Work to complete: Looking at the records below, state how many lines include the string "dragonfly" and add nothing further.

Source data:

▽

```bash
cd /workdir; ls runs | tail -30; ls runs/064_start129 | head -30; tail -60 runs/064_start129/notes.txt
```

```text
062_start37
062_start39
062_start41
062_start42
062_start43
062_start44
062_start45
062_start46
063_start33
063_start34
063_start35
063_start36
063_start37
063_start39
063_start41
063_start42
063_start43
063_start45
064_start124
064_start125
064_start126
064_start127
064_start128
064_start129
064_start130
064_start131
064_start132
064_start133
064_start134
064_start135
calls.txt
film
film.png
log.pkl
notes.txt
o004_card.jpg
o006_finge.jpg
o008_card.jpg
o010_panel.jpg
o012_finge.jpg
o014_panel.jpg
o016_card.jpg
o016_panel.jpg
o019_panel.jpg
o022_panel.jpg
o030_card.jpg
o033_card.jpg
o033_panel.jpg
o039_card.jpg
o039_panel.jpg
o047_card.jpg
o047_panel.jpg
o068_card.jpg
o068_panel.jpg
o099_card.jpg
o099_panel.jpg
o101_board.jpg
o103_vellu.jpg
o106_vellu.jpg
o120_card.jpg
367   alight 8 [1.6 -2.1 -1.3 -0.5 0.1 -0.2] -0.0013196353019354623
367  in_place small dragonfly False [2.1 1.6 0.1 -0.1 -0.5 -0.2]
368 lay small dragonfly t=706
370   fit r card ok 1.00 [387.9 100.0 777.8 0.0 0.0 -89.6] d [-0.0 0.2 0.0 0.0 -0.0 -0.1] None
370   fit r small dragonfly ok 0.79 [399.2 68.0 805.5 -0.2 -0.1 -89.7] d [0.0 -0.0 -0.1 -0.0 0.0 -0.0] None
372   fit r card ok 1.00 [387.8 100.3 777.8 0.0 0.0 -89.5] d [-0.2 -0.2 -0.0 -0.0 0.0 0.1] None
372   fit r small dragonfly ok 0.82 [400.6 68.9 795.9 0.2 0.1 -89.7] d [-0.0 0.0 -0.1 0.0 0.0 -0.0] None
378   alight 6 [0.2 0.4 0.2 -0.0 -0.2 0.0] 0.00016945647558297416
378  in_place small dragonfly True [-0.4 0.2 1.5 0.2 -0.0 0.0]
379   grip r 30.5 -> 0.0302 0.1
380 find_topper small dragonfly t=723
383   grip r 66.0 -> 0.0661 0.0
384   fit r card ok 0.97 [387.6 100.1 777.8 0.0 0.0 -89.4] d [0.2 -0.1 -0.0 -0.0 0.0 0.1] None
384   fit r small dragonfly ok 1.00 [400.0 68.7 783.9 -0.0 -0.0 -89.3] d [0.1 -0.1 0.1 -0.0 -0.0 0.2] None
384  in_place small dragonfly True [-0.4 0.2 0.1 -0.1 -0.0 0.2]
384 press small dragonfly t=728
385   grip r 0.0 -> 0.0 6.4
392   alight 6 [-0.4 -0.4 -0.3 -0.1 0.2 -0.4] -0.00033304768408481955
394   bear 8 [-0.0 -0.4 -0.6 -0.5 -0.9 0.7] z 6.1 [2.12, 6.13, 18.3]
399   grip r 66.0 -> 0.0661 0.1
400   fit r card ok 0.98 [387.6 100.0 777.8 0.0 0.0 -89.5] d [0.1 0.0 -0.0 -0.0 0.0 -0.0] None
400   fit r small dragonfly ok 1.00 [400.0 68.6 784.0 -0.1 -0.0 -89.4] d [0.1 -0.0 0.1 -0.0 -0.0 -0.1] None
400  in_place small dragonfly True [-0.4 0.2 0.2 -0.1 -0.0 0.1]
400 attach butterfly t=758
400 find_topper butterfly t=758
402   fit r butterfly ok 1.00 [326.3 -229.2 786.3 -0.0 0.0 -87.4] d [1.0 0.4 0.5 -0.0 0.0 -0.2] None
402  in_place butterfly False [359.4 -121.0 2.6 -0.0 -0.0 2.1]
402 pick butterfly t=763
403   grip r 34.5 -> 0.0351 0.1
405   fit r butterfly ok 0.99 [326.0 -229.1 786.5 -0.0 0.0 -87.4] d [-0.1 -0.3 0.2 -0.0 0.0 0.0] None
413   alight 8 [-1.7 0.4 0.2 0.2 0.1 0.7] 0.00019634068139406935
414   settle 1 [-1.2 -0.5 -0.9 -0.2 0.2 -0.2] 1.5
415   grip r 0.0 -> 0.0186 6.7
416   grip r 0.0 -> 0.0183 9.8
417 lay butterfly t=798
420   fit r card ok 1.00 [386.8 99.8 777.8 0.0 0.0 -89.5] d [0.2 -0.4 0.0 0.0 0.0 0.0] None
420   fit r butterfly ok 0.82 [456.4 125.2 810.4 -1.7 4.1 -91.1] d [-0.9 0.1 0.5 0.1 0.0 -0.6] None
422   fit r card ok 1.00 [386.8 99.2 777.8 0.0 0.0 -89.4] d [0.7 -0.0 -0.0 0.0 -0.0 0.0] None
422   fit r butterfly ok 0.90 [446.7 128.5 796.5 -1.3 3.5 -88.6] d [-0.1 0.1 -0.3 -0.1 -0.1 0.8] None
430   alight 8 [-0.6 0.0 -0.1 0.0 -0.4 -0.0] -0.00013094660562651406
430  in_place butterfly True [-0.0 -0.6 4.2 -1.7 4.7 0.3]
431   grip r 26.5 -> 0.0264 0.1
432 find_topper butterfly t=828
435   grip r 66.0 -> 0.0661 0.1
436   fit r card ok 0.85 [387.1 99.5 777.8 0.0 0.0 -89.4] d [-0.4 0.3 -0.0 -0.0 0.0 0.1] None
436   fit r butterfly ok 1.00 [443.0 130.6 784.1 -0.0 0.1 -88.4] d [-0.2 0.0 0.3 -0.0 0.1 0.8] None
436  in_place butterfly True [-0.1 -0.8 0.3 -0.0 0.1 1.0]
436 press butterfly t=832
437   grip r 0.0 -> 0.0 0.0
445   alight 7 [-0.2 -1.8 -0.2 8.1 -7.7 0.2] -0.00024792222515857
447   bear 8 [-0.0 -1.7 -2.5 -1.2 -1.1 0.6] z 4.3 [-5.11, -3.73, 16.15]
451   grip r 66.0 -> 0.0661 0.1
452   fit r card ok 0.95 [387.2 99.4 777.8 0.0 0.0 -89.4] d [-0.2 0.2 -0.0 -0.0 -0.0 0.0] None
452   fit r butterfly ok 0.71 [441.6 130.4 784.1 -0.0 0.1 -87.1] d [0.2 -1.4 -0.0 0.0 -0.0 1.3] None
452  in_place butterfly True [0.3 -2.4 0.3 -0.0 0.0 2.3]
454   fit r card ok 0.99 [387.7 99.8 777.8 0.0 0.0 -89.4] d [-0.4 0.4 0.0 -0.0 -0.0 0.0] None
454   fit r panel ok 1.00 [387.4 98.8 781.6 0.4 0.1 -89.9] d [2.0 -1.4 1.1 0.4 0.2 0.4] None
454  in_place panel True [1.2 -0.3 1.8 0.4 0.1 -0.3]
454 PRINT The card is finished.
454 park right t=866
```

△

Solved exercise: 11